Wild’s Moss keeps sack attack rollingBy Jeffrey Lutz
The Wichita Eagle
Taking stock of his two-sack game in the season opener against Allen, one thing stood out to Wild defensive end Matt Moss: his anger.
Displeasure doesn’t always reap such positive results for Moss, a Texas A&M product in his second season with Wichita. But a professional disappointment gave Moss raw emotion that he has harbored throughout the season and turned into defensive dominance.
Moss leads the IFL with 11 1/2 sacks, nearly double the total of the next-highest player heading into Saturday’s home game against Allen. He’s part of a scheme that emphasizes pressuring the quarterback, but it’s a philosophy that wouldn’t have legs without Moss.
"Sometimes that can get you into trouble," Moss said. "The first game I started off with two sacks, I came into the game and I remember I was just ready to play. I had gotten released from Edmonton (of the CFL) and I had a lot of built-up emotional anger to just release it onto somebody else."
Moss (6-foot-4, 255 pounds) had 2 1/2 sacks in two years at Texas A&M, where he played alongside current NFL standout linebacker Von Miller. Moss’ years in College Station gave him an education on pass rushing, and he refined his knowledge and skills by playing indoors.
Learning from some of the best defensive ends in the arena game, Moss discovered techniques that allow him to get to the quarterback in a faster environment with less room to work. He also played against challenging offensive linemen in the CFL.
"In the indoor game, the more you play it, the better you can get at it," Moss said. "There’s certain ways to attack it and certain ways to do it. It’s a lot harder to get a sack here than in the outdoor game, just because of the pure fact that the ball is (released) so fast."
By design, Wichita’s strength is the defensive line. Moss and Kwame Jordan, out of Louisiana Tech, give the Wild a formidable pair on the ends, taking advantage of a freedom to constantly harass the quarterback.
With such aggressiveness, however, comes the occasional mistake. Wichita is second in the IFL with 20 1/2 sacks but is last in passing yards allowed per game, at 220. The Wild’s pressure forces quick decisions, and Wichita’s secondary hasn’t often capitalized on those hurries.
"Sometimes when you get after them he can get outside of the pocket and it can open up a little differently," Moss said. "Or he can squirm through a little hole. We’ve been trying to work on closing it down a little bit.
"... If you want to get after the quarterback and establish that as your type of defense, if you want to attack him, you have to realize that sometimes you’re maybe not going to get there and he’s going to find that one hole in the defense and capitalize on it."
A heavy reliance on the defense has also put pressure on that unit. Wichita is 15th in the 16-team IFL in scoring, so it is usually on the defense to keep games low-scoring enough to win.

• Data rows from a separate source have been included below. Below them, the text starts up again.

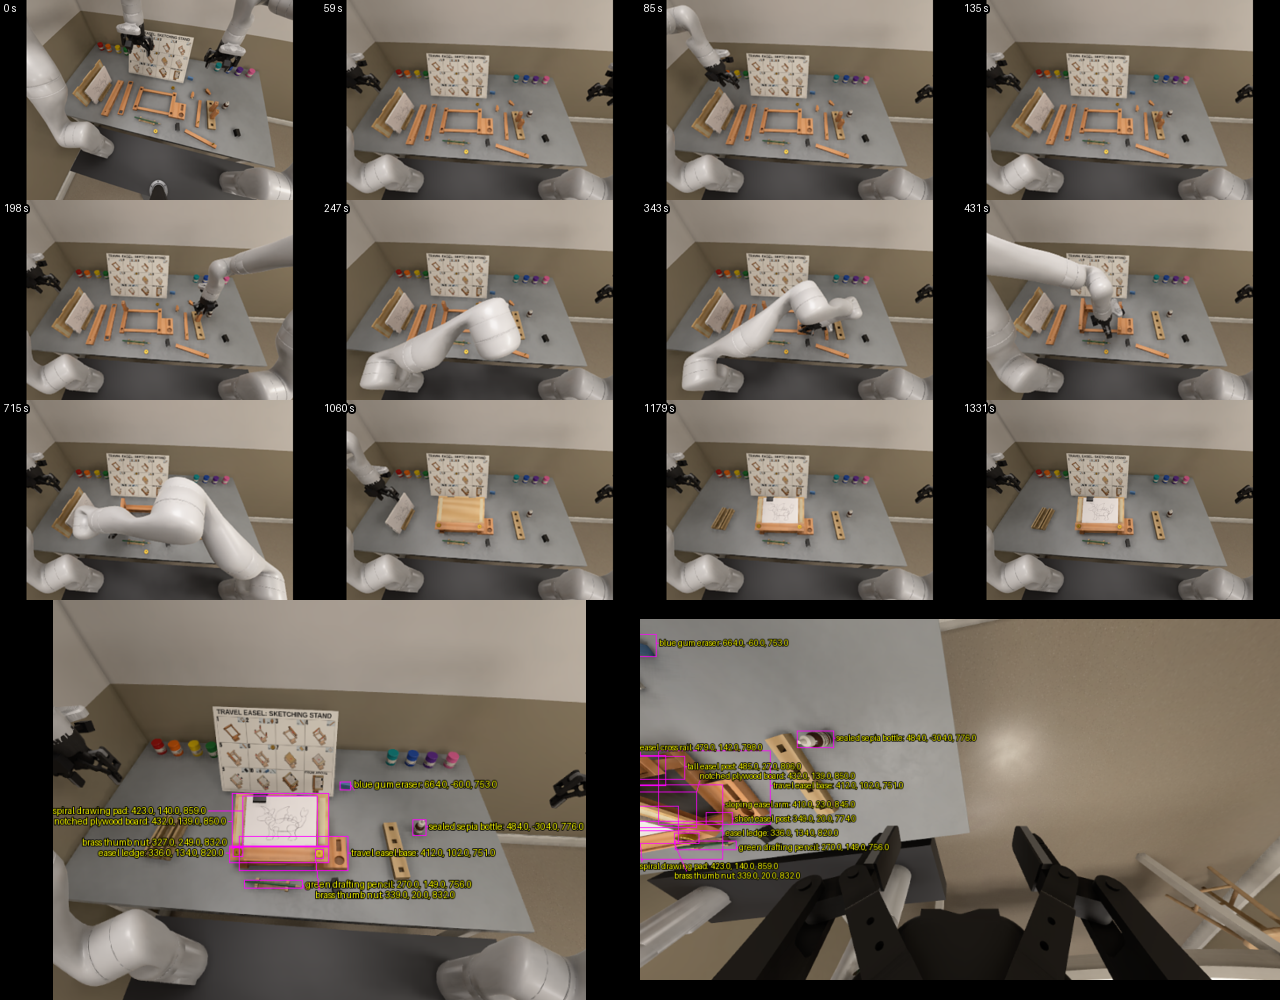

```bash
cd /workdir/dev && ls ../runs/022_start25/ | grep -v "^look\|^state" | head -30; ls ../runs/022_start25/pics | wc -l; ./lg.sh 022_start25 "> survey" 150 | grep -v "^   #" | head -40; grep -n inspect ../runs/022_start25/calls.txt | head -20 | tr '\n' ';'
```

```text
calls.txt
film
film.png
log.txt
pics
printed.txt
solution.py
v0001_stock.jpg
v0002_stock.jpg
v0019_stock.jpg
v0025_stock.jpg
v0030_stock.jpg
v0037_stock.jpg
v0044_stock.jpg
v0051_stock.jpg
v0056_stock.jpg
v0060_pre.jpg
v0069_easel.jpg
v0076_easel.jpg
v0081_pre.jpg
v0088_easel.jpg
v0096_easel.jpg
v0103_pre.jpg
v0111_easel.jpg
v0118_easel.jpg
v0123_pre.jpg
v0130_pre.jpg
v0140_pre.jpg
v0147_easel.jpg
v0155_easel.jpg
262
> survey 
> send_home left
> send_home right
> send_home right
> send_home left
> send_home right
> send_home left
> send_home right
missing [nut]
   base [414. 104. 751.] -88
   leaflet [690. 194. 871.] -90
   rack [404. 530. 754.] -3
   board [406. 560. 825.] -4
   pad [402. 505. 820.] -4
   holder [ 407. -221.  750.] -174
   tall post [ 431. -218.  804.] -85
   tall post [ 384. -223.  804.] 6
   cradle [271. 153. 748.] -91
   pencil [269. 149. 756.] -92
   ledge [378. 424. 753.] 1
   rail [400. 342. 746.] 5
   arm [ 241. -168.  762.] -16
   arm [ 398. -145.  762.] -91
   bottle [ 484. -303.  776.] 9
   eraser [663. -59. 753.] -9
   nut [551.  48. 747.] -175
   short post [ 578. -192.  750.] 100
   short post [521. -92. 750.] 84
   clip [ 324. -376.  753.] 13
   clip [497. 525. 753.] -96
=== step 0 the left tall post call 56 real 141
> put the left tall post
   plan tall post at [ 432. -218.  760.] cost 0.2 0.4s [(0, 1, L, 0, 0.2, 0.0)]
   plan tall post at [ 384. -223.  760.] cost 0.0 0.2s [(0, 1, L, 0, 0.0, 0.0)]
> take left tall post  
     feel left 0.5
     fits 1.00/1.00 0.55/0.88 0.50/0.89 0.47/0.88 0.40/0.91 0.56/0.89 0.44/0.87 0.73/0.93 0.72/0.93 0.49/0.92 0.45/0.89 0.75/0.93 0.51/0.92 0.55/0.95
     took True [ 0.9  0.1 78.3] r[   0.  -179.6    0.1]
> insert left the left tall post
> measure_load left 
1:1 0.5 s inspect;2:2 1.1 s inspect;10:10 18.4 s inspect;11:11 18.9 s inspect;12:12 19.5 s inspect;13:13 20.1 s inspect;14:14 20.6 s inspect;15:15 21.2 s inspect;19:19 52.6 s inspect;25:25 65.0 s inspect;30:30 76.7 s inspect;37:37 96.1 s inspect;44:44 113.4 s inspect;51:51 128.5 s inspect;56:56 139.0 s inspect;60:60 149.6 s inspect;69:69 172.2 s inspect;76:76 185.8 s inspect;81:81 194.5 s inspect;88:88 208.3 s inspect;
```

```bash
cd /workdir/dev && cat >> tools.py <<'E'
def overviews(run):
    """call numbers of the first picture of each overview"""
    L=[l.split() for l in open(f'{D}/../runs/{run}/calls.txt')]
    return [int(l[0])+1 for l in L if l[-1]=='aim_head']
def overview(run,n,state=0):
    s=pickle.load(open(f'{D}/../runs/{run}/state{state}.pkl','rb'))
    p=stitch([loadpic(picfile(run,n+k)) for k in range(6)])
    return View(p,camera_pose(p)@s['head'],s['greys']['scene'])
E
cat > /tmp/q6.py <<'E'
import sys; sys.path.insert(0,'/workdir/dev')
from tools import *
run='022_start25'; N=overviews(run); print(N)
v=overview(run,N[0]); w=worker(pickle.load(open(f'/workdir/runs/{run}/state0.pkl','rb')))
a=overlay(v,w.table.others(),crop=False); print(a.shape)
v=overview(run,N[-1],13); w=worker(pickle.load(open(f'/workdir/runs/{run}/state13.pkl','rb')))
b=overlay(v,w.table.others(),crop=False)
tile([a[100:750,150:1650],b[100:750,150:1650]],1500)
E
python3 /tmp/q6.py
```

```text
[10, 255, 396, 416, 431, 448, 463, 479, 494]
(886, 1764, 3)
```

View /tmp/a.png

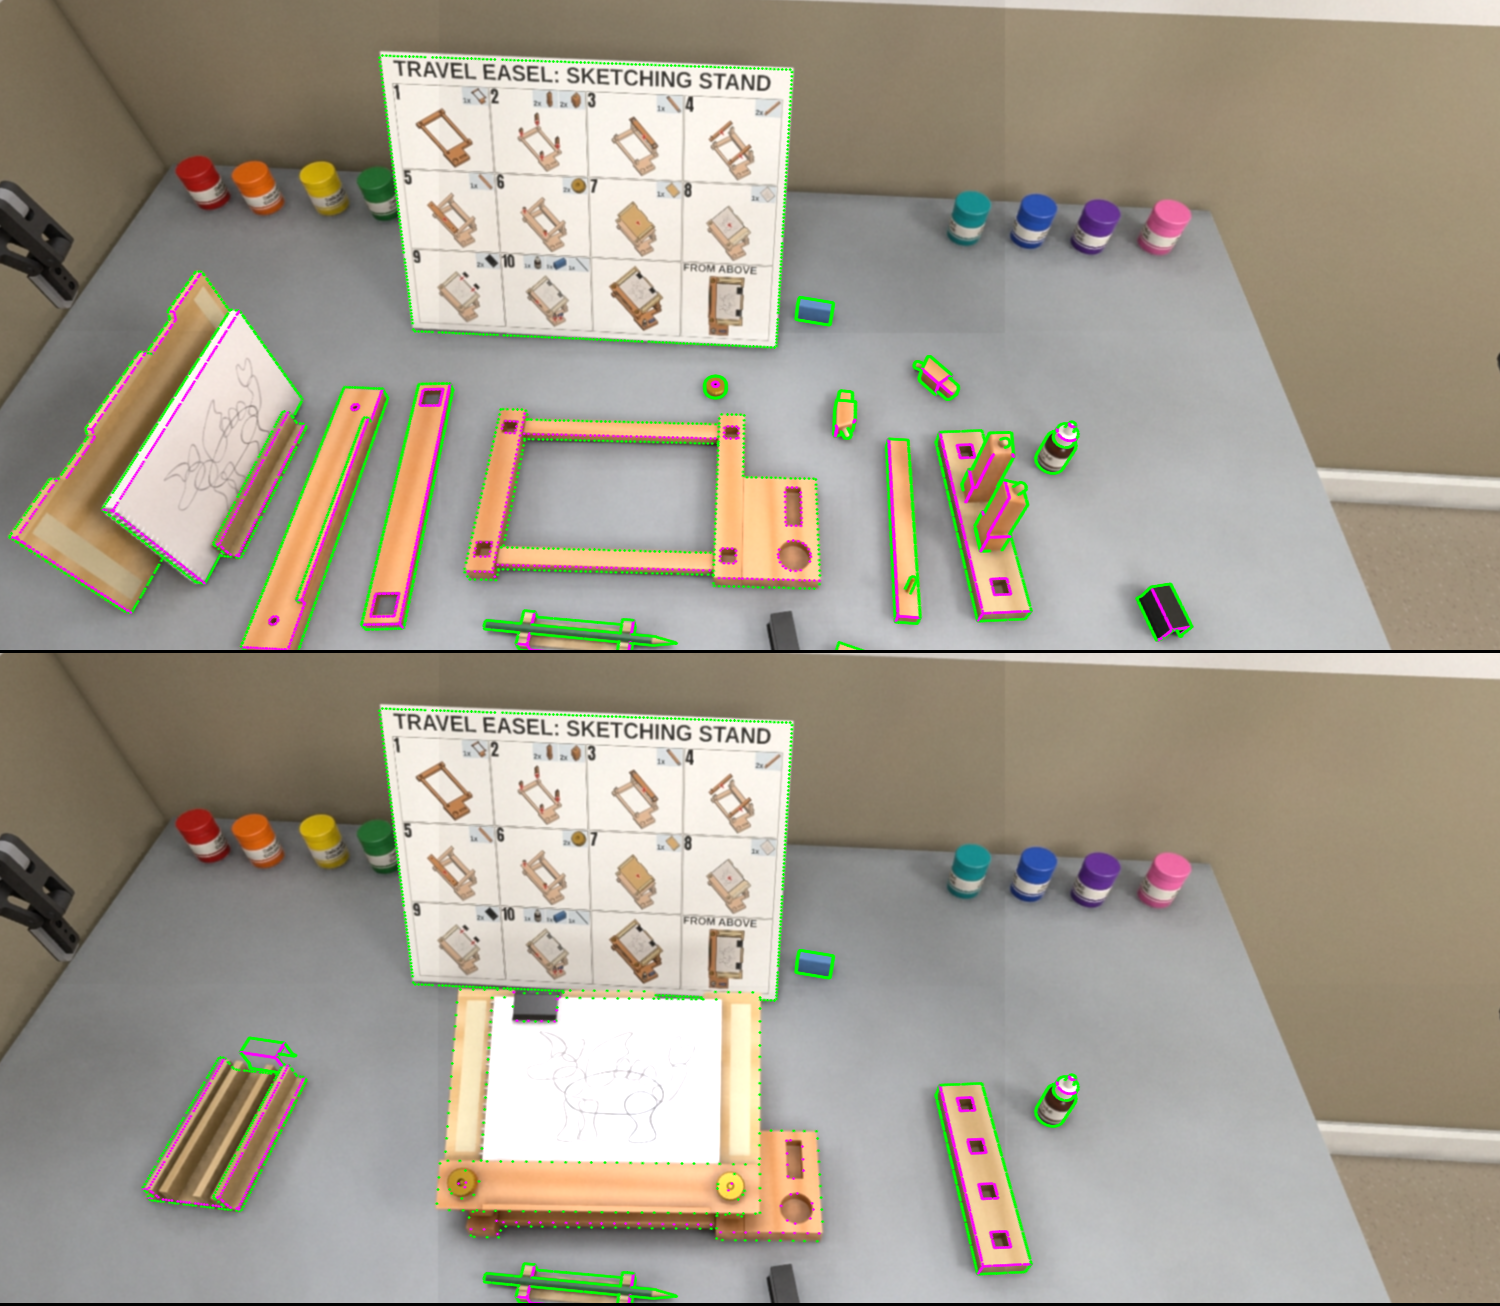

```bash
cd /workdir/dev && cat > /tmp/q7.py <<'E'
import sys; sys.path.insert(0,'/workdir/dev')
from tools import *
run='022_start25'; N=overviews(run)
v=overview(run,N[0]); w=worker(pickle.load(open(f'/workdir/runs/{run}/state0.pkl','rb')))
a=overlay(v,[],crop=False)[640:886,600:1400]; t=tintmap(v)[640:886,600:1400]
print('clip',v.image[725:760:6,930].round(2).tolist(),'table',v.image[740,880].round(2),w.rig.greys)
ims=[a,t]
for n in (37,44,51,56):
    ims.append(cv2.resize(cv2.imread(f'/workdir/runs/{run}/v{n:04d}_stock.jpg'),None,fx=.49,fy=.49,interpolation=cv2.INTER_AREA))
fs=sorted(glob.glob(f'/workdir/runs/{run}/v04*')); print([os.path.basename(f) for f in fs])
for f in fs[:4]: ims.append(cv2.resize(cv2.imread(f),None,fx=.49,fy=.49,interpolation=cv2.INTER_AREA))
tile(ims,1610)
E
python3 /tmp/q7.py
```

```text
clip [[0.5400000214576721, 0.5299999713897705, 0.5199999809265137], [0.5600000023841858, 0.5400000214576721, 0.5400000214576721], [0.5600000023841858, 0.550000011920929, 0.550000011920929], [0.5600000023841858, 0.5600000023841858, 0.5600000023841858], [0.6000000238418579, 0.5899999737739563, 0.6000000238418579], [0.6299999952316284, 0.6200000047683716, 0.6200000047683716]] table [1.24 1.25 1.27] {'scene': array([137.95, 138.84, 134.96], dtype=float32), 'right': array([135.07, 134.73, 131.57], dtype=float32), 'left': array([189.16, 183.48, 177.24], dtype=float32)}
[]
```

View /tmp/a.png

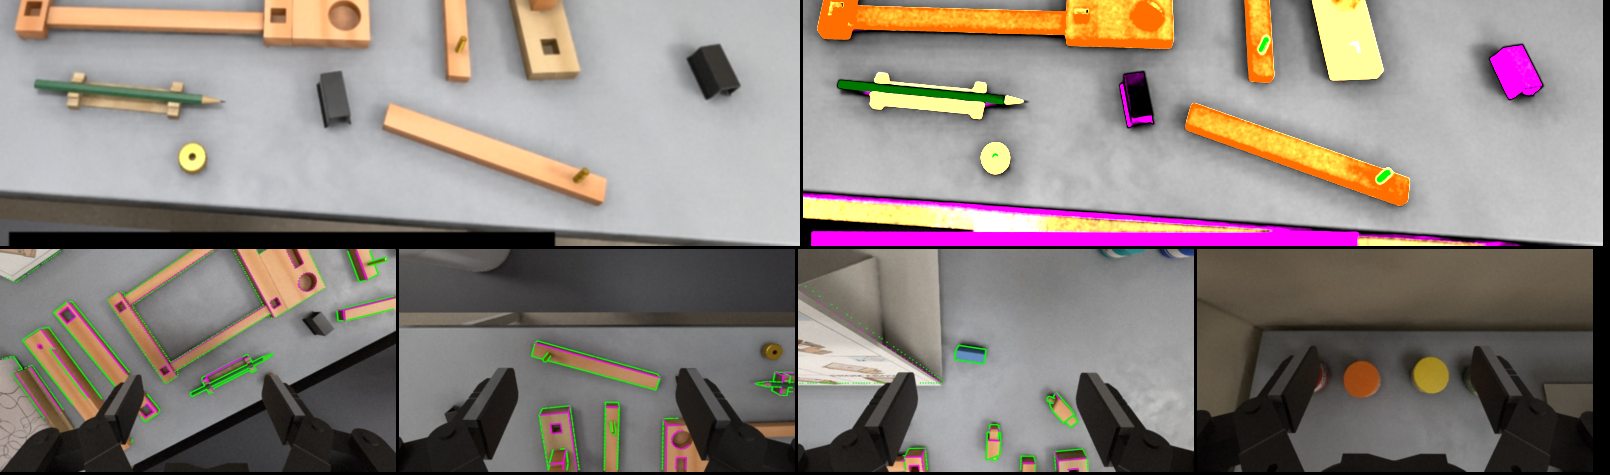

Moss doesn’t mind that. In fact, it kind of makes him mad — the kind of mad that has allowed him to be the most productive defensive end in the league.
"I let a lot of emotions into the game," Moss said. "I’m trying to move up and hopeful to move up, whether it’s the NFL or CFL. I play with that emotional chip on my shoulder just to know that I can play there and get back up there.
"It can get me into some trouble sometimes, because sometimes I play with too much emotion and get caught up in it. But at the same time I love this game ... so much and have so much respect for it, that I do play with that emotional passion on the football field."